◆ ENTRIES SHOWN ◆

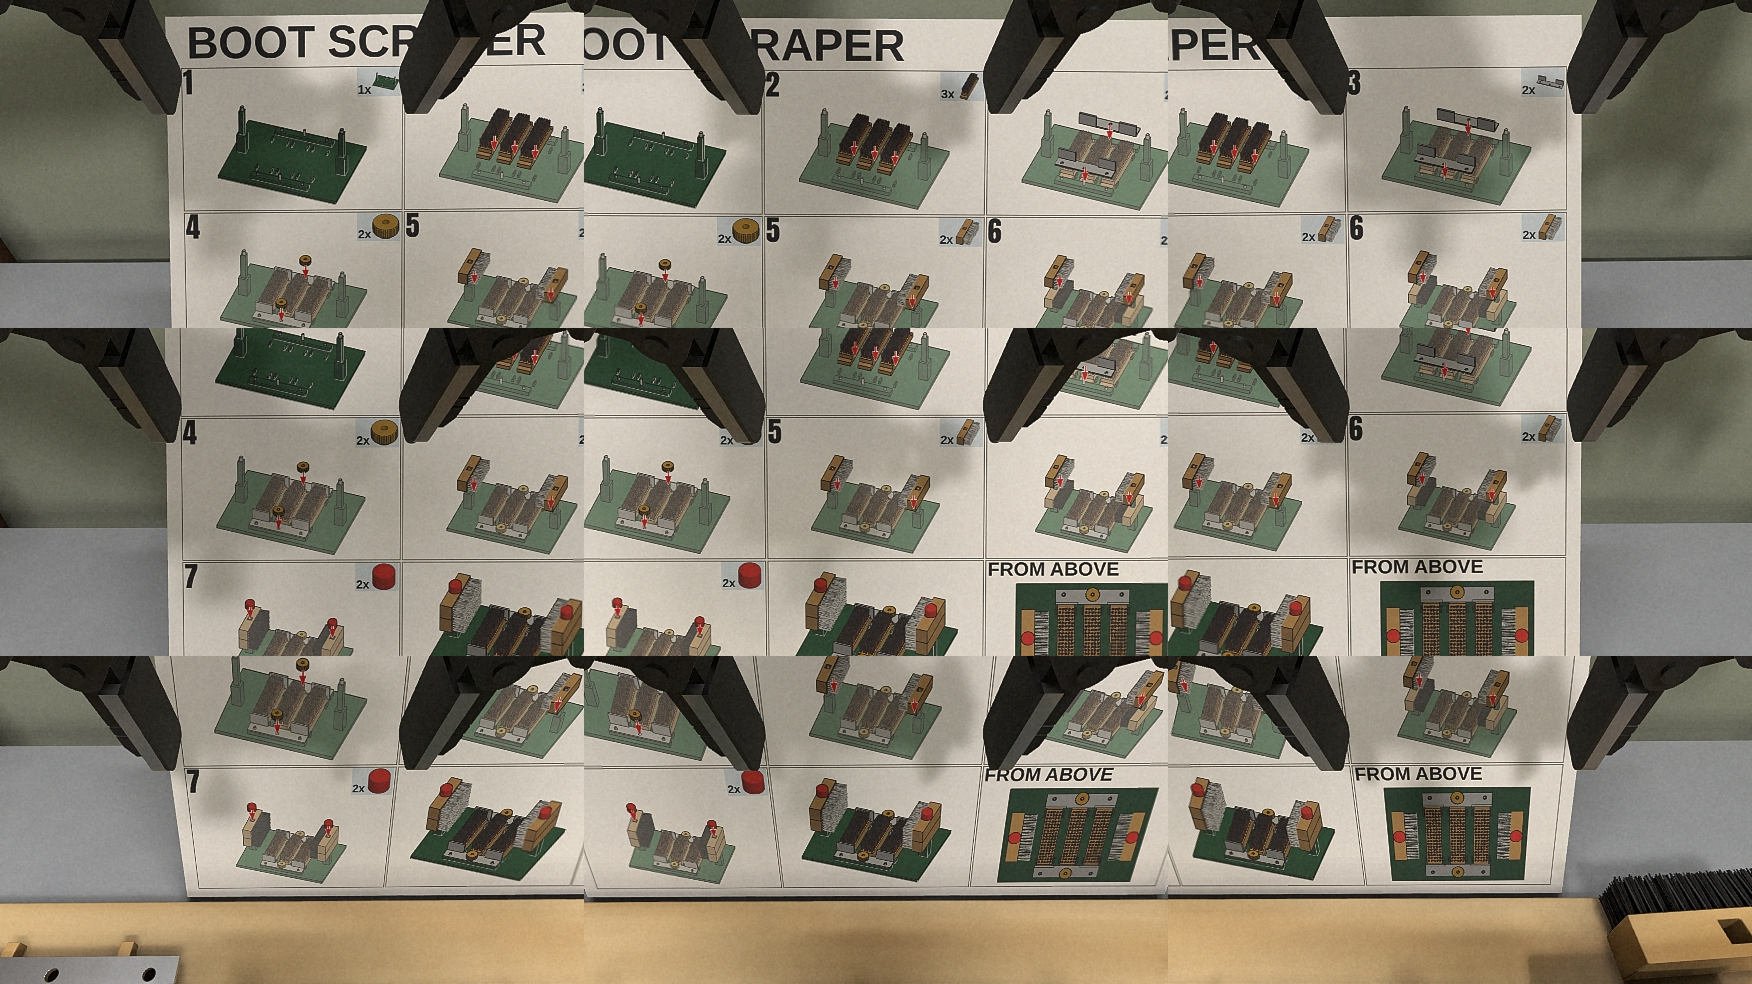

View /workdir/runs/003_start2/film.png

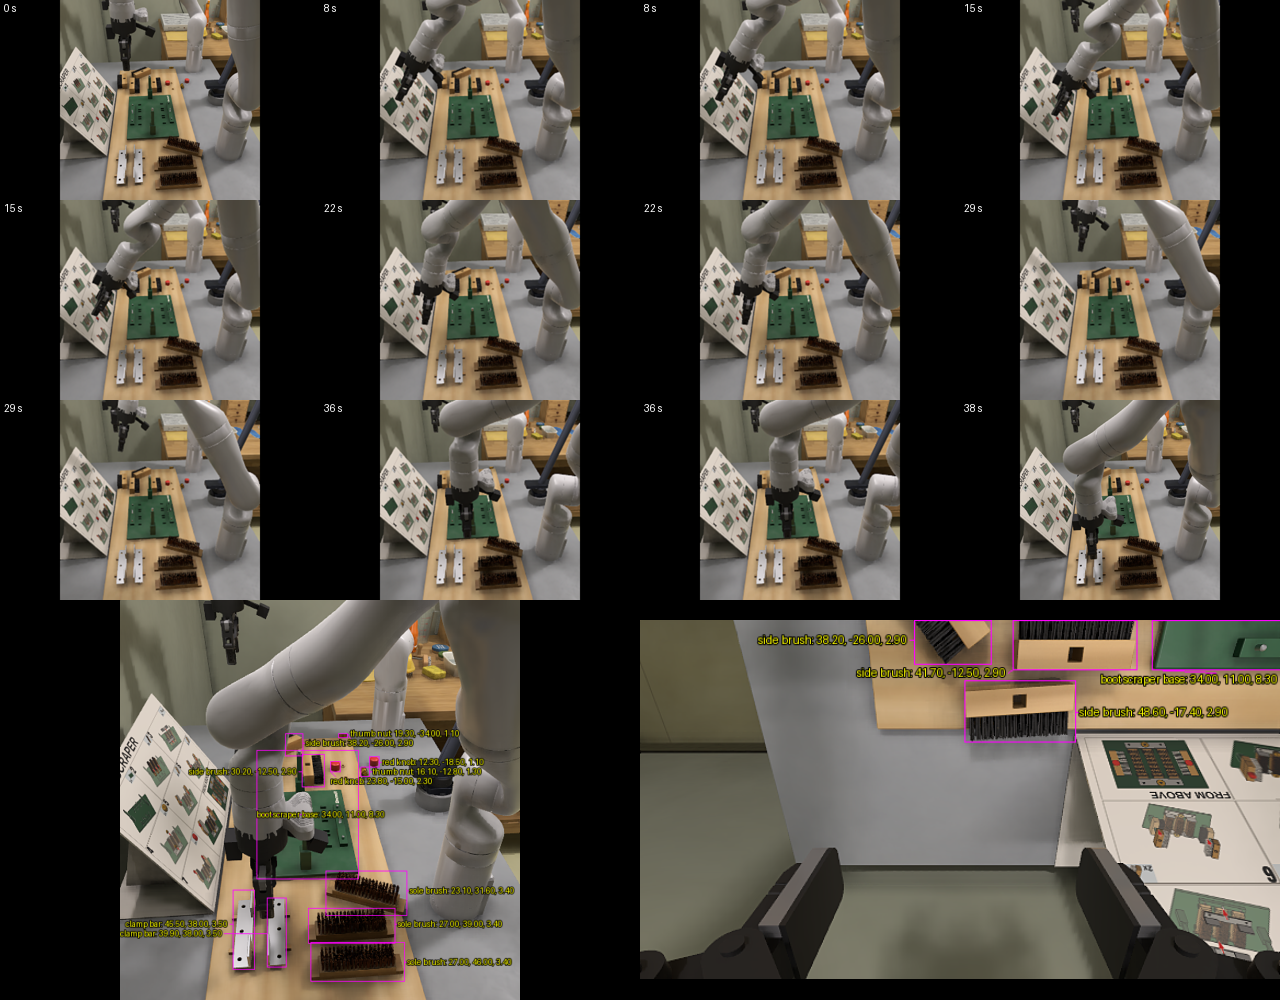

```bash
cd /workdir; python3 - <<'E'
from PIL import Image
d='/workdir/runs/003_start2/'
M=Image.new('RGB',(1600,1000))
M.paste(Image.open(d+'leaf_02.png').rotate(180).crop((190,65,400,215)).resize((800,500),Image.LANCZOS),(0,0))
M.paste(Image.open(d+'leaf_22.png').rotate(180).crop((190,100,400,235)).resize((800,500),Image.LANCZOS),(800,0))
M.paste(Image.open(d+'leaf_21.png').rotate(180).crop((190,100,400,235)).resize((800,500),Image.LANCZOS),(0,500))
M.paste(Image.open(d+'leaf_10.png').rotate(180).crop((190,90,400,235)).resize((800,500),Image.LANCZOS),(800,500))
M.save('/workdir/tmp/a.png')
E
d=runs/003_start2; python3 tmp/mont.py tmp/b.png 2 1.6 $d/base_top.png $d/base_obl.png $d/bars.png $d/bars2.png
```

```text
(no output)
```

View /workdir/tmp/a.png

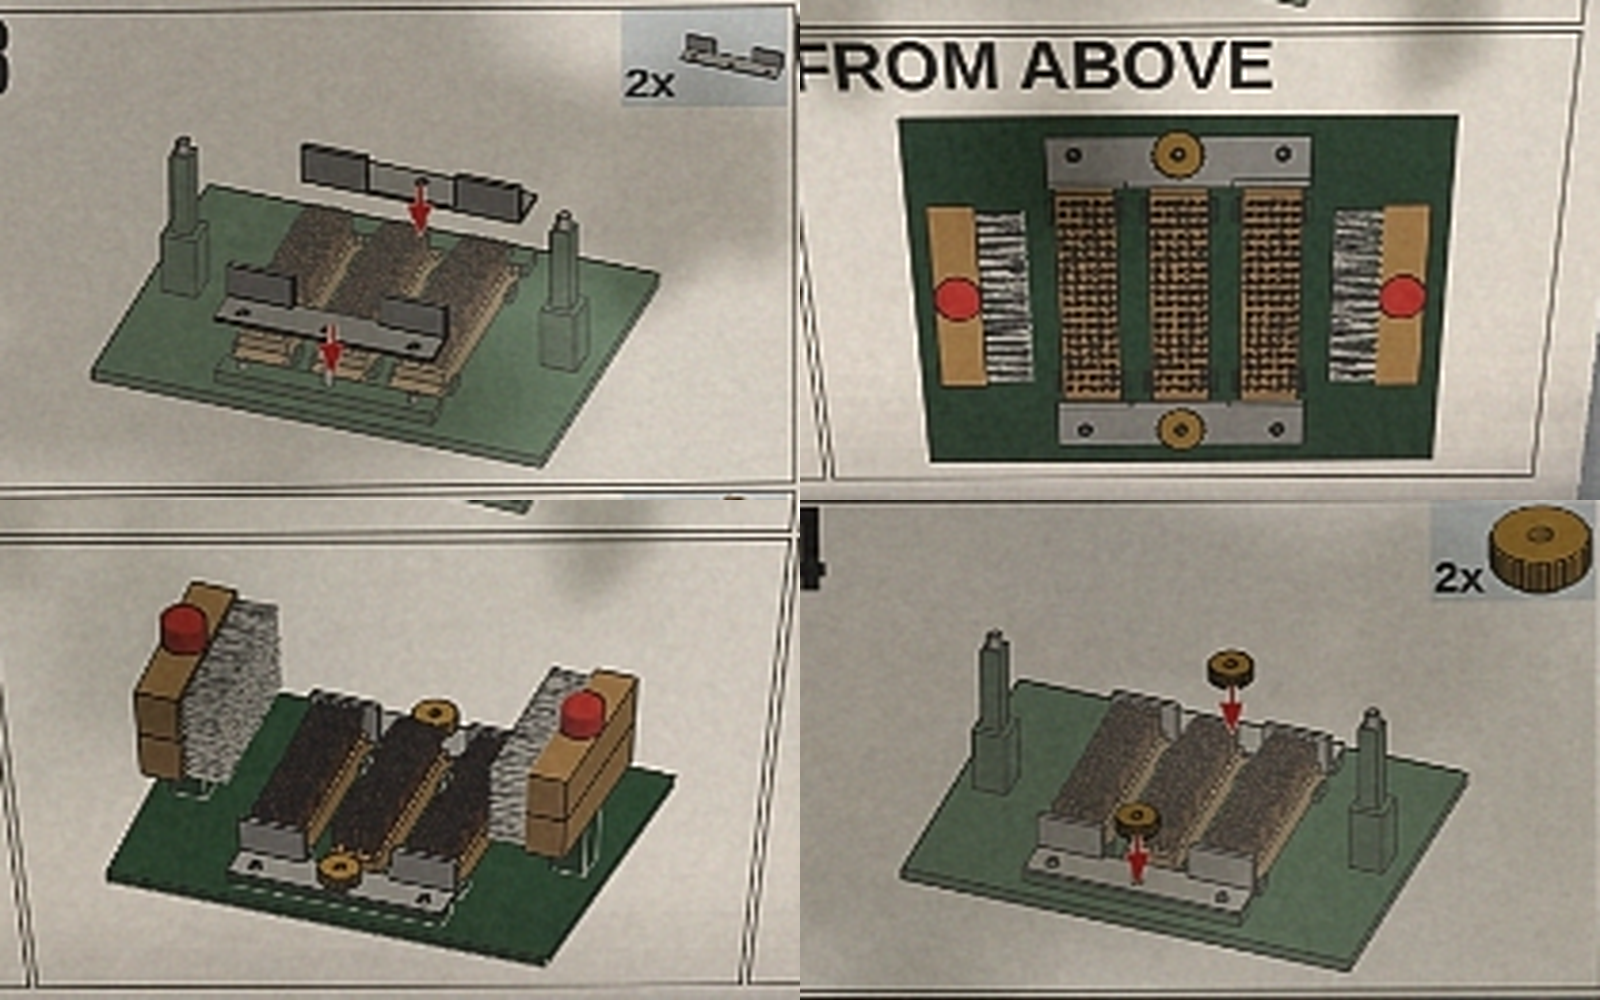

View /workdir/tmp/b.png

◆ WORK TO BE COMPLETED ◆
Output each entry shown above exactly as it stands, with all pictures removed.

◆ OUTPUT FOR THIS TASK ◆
View /workdir/runs/003_start2/film.png


```bash
cd /workdir; python3 - <<'E'
from PIL import Image
d='/workdir/runs/003_start2/'
M=Image.new('RGB',(1600,1000))
M.paste(Image.open(d+'leaf_02.png').rotate(180).crop((190,65,400,215)).resize((800,500),Image.LANCZOS),(0,0))
M.paste(Image.open(d+'leaf_22.png').rotate(180).crop((190,100,400,235)).resize((800,500),Image.LANCZOS),(800,0))
M.paste(Image.open(d+'leaf_21.png').rotate(180).crop((190,100,400,235)).resize((800,500),Image.LANCZOS),(0,500))
M.paste(Image.open(d+'leaf_10.png').rotate(180).crop((190,90,400,235)).resize((800,500),Image.LANCZOS),(800,500))
M.save('/workdir/tmp/a.png')
E
d=runs/003_start2; python3 tmp/mont.py tmp/b.png 2 1.6 $d/base_top.png $d/base_obl.png $d/bars.png $d/bars2.png
```

```text
(no output)
```

View /workdir/tmp/a.png


View /workdir/tmp/b.png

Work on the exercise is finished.